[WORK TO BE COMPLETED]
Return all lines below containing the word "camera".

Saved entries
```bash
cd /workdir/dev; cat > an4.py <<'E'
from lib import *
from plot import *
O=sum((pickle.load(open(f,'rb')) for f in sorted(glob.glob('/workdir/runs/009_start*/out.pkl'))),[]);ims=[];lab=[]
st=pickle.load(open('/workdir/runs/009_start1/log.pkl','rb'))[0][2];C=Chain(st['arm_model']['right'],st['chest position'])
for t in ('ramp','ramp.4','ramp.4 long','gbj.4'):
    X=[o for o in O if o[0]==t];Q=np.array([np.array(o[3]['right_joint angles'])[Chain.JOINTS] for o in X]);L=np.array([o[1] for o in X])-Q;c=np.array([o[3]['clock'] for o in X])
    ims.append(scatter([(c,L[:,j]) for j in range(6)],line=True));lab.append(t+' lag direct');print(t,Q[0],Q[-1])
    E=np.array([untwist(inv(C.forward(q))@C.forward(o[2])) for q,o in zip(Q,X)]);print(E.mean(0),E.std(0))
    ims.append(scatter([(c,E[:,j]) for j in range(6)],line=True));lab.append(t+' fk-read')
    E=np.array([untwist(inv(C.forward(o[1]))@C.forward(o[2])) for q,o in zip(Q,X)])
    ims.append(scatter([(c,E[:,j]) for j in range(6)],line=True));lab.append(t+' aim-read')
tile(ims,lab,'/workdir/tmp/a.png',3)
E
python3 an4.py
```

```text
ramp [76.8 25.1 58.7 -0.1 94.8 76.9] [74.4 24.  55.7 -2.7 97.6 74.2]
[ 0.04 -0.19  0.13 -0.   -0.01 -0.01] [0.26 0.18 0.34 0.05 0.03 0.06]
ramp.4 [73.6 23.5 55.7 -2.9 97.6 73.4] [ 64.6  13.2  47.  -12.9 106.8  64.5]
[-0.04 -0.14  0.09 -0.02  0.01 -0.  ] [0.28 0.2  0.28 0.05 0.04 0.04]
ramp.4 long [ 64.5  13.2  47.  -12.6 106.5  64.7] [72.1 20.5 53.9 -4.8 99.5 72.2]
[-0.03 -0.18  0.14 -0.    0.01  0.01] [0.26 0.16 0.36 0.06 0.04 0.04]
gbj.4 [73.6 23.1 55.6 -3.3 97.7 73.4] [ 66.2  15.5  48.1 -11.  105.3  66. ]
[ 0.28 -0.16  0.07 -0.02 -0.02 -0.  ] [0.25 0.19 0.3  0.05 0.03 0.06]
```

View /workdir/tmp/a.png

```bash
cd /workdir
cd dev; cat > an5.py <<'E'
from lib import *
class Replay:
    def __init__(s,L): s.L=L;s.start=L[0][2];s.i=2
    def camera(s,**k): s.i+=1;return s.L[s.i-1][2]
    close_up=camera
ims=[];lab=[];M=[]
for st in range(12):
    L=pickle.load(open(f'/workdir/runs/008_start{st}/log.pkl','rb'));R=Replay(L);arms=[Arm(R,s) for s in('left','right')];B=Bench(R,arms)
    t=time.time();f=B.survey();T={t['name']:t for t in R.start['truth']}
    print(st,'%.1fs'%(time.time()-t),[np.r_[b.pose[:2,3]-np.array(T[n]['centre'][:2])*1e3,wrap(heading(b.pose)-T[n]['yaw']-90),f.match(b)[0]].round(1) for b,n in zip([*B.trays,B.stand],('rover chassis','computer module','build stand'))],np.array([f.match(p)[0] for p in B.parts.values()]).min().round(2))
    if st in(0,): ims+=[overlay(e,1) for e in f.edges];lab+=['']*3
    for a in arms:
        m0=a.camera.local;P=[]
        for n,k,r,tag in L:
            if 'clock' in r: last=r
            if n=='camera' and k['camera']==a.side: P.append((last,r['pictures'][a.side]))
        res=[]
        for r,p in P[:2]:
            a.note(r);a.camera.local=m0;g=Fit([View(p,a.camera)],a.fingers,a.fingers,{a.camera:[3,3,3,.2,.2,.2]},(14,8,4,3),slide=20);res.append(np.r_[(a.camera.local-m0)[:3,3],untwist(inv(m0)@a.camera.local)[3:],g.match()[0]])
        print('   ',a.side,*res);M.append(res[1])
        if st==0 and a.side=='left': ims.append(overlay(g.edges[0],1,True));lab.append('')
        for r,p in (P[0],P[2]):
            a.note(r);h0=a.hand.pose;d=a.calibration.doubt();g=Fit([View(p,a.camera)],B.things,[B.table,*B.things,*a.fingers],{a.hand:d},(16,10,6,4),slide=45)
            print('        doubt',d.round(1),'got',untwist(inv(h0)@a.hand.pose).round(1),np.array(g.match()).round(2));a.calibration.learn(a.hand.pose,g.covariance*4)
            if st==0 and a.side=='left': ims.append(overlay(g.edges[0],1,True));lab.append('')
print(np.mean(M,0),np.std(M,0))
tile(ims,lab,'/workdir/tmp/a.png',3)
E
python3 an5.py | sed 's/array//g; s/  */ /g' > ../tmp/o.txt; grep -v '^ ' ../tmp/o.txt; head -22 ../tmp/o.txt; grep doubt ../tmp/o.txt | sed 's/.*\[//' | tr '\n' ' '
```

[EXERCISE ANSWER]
    def camera(s,**k): s.i+=1;return s.L[s.i-1][2]
    close_up=camera
        m0=a.camera.local;P=[]
            if n=='camera' and k['camera']==a.side: P.append((last,r['pictures'][a.side]))
            a.note(r);a.camera.local=m0;g=Fit([View(p,a.camera)],a.fingers,a.fingers,{a.camera:[3,3,3,.2,.2,.2]},(14,8,4,3),slide=20);res.append(np.r_[(a.camera.local-m0)[:3,3],untwist(inv(m0)@a.camera.local)[3:],g.match()[0]])
            a.note(r);h0=a.hand.pose;d=a.calibration.doubt();g=Fit([View(p,a.camera)],B.things,[B.table,*B.things,*a.fingers],{a.hand:d},(16,10,6,4),slide=45)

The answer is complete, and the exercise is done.